Cancer cells exhibit deregulation of the cell cycle, increased apoptosis, and activation of signaling pathways that result in abnormal growth. Cyclins and CDKs are critical for appropriate regulation of the cell cycle, and altered formation of cyclin/CDK complexes has been shown to increase or decrease cell growth and affect proliferation and/or differentiation by apoptosis (53,54). Cyclin D/CDK4/6 complexes and cyclin E/CDK2 complexes are critical factors for progression through the G0/G1 phase of the cell cycle. These factors are negatively regulated by CDK inhibitors, such as p21 and p27 (55,56). To investigate the cell cycle arrest induced by treatment with the 85% aq. MeOH fraction from C. soldanella in HepG2 cells, expression of the G0/G1 phase cell cycle proteins, including cyclin D1, cyclin E, CDK2, CDK4, CDK6, p21, and p27, was examined. As shown in Figs. 3A and 4, the 85% aq. MeOH fraction of C. soldanella significantly decreased the protein levels of cyclin D1, cyclin E, CDK2, CDK4, CDK6, p21, and p27.
Cyclin A, CDK2, and CDC25A are important factors for the S phase of the cell cycle. CDC25A is activated by cyclin A/CDK2 complexes. These complexes allow for progression of the cell cycle, and increased expression of CDC25A promotes cell growth (57,58). We have demonstrated that treatment with the C. soldanella 85% aq.
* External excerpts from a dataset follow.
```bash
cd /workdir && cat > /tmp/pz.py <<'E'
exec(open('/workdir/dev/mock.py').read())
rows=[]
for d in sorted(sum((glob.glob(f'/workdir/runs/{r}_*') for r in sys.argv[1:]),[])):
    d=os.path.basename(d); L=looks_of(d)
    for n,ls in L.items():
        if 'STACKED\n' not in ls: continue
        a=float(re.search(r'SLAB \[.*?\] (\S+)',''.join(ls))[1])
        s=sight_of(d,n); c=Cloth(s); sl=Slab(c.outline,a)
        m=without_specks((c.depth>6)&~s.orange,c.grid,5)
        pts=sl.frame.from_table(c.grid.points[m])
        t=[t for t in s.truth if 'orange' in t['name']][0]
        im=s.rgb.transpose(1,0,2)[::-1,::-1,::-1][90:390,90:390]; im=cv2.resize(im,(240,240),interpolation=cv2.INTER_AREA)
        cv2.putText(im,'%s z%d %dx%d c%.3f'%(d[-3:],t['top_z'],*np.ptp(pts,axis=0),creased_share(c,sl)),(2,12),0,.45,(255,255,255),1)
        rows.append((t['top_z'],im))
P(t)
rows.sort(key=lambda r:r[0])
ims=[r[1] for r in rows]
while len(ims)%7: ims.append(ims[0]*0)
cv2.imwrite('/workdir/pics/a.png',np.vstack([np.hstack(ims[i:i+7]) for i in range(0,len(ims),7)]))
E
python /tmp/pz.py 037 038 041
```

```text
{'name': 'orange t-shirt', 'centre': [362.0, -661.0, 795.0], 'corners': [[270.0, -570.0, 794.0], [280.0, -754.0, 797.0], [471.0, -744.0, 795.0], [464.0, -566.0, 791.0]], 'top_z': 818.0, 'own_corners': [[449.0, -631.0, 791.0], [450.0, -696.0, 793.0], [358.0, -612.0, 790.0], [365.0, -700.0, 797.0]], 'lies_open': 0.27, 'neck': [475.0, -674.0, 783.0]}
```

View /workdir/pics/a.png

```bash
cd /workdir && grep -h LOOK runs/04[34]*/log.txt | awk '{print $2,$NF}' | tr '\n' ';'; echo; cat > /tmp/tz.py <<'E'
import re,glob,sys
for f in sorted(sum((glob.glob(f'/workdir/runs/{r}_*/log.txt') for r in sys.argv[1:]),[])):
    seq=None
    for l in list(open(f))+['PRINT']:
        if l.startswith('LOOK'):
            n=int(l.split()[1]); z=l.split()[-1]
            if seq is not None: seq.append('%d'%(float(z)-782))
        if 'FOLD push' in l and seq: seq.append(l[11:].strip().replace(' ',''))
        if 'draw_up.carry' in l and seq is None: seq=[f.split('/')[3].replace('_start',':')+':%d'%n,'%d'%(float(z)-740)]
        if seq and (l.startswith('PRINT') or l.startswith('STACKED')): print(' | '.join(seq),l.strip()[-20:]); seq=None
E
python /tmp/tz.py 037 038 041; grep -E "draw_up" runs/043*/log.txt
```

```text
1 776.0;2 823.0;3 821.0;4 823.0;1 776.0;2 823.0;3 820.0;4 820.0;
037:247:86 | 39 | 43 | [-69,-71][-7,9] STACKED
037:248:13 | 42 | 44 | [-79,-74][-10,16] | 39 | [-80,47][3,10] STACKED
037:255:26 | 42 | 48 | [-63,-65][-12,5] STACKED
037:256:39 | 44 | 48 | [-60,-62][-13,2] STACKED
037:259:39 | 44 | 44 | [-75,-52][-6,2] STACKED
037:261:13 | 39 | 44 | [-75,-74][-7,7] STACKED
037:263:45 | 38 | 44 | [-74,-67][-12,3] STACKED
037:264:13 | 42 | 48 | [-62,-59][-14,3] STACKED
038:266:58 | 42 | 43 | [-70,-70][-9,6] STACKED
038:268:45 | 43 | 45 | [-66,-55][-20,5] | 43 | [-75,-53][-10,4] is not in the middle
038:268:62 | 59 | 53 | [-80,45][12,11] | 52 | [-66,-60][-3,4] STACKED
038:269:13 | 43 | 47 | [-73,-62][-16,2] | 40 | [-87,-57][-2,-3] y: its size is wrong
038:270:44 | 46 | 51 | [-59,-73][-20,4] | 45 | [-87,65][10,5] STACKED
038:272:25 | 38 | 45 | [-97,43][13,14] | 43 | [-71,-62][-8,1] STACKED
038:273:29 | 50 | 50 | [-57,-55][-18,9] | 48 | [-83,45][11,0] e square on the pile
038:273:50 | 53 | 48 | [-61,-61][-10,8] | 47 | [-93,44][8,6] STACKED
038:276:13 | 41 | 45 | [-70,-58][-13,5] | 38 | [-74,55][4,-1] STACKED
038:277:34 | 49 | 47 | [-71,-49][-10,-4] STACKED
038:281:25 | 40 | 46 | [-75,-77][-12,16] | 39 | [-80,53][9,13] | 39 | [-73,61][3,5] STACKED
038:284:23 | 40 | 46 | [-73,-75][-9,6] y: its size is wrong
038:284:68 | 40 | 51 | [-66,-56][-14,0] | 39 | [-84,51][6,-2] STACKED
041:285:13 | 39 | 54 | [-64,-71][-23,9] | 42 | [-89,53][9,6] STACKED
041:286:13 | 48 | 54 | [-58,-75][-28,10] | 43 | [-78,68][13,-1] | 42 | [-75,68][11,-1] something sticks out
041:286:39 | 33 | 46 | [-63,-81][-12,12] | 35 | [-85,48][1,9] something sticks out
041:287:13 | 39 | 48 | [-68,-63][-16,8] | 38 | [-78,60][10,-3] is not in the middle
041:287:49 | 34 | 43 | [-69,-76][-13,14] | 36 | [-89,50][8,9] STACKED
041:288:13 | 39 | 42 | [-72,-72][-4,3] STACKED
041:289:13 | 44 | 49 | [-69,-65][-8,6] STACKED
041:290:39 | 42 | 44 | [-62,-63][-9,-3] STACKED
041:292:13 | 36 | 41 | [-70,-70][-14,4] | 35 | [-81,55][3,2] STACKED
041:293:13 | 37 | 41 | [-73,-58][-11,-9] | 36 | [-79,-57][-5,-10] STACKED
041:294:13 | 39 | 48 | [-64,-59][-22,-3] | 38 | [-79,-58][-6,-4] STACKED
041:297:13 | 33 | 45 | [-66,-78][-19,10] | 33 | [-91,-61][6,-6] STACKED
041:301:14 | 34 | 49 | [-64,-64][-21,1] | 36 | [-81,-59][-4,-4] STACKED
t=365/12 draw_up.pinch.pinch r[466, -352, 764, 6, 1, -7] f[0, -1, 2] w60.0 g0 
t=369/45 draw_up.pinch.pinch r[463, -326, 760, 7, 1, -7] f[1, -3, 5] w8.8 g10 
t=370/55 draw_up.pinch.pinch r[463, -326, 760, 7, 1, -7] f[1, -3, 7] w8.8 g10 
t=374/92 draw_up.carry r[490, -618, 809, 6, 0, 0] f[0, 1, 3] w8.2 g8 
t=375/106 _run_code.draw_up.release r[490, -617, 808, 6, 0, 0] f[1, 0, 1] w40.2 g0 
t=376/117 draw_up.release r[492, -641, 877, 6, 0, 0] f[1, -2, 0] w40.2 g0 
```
MeOH fraction significantly decreased the protein levels of cyclin A, CDK2, and CDC25A (Fig. 3B).
The cell cycle proteins E2F and pRB are known to play important roles in cell cycle progression from G1 to S phase. Dephosphorylation of RB inhibits cell cycle progression by interacting with transcription factors of the E2F family, but phosphorylation of RB induces cell cycle progression by reducing pRB/E2F complexes (55,56). We showed that treatment with the 85% aq. MeOH fraction decreased expression of E2F and pRB, thus inhibiting the G1-S phase transition in HepG2 cells (Fig. 5). Overall, the C. soldanella 85% aq. MeOH fraction exhibited anticancer activity in HepG2 cells by blocking the G0/G1 and S phases of the cell cycle and by decreasing the expression of important cell cycle check point proteins.
Previous studies have investigated the potential cytotoxic effects of MeOH and chloroform extracts from C. soldanella against human cancer cells, including A549 lung cancer cells and Col2 colon cancer cells (38). This report reveals for the first time the anticancer effect in HepG2 human hepatocellular carcinoma cells. The 85% aq. MeOH fraction from C. soldanella should be considered for its therapeutic potential in hepatocellular cancer treatment. It will be necessary to identify the components of the 85% aq. MeOH fraction with high performance liquid chromatography (HPLC), nuclear magnetic resonance spectroscopy (NMR), and mass spectroscopy (MS). Determining the composition of the C. soldanella 85% aq. MeOH fraction is important.